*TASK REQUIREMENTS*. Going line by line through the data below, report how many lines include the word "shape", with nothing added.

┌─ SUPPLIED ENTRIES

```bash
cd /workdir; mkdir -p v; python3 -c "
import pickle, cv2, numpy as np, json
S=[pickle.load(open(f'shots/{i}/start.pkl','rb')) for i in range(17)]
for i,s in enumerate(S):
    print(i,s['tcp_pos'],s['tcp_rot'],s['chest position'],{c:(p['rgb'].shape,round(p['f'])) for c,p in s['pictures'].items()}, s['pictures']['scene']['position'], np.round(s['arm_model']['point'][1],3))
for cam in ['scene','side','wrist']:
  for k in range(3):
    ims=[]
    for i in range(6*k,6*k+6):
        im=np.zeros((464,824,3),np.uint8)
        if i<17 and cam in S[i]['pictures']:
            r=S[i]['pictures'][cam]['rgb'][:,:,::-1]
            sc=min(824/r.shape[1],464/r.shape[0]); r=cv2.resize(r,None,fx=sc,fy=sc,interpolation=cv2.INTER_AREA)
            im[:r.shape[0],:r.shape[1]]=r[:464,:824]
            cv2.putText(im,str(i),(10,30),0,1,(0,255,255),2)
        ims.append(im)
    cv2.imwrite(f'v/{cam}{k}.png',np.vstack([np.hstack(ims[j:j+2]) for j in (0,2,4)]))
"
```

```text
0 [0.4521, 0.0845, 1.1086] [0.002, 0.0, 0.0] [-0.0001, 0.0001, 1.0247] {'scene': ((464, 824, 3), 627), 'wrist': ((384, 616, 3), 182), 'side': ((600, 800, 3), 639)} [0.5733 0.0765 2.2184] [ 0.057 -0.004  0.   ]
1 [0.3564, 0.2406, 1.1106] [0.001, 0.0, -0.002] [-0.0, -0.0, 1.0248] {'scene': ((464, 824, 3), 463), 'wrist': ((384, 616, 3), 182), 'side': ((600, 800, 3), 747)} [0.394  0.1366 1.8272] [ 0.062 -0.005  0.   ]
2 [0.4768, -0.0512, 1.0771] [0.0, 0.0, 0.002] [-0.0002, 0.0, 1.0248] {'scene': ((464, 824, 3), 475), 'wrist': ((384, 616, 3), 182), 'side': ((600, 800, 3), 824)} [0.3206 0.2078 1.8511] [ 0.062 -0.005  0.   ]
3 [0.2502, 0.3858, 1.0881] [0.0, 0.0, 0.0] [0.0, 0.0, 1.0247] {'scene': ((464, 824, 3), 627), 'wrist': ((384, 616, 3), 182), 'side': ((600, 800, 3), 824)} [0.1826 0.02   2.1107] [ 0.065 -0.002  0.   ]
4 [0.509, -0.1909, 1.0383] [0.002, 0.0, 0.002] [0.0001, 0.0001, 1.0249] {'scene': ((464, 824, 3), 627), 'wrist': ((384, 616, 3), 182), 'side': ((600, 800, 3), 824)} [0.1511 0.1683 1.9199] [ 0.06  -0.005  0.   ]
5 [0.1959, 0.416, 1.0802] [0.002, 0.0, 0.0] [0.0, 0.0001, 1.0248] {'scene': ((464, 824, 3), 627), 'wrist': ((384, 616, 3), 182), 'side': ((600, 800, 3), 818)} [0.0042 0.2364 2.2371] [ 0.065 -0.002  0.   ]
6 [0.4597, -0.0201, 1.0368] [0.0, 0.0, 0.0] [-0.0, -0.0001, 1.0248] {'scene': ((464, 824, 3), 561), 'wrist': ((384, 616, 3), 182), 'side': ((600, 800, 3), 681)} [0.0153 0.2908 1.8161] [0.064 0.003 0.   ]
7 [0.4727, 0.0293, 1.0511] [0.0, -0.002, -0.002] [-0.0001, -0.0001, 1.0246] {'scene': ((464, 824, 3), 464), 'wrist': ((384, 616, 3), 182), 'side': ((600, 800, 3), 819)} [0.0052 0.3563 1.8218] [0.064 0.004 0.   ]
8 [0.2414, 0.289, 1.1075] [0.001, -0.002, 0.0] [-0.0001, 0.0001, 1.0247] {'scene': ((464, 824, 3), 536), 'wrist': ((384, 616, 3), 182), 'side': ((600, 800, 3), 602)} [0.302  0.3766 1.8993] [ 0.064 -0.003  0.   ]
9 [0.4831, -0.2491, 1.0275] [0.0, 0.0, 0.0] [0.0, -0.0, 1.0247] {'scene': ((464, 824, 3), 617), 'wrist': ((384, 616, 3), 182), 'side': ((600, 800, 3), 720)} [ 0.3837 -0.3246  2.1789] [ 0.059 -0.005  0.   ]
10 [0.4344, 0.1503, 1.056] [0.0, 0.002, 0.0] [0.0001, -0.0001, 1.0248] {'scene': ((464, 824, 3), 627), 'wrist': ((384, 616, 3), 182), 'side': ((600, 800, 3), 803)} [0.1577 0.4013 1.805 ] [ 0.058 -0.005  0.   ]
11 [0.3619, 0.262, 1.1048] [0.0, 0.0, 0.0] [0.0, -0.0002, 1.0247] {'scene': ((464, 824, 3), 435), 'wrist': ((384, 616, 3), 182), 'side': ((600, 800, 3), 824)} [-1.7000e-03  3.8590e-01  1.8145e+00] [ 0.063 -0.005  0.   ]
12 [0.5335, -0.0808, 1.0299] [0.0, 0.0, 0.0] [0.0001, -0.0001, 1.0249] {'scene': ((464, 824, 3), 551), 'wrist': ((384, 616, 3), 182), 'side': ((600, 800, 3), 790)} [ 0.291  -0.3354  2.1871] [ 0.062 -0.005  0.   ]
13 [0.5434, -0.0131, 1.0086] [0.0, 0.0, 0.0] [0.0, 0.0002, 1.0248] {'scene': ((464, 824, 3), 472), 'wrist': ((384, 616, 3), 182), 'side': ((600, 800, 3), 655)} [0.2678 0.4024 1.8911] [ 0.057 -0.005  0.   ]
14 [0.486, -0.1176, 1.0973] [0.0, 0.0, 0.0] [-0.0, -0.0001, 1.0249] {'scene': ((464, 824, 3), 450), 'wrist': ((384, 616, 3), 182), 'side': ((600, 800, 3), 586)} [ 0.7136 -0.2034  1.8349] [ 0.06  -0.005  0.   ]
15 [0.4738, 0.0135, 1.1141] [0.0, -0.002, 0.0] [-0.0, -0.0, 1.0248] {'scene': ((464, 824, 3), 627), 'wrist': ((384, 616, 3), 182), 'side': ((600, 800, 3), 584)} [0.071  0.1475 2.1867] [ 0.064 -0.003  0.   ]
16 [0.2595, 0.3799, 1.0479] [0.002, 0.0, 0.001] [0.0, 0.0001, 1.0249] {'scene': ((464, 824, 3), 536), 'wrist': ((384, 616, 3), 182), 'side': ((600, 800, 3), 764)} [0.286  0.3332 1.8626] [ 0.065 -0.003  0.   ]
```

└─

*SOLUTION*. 3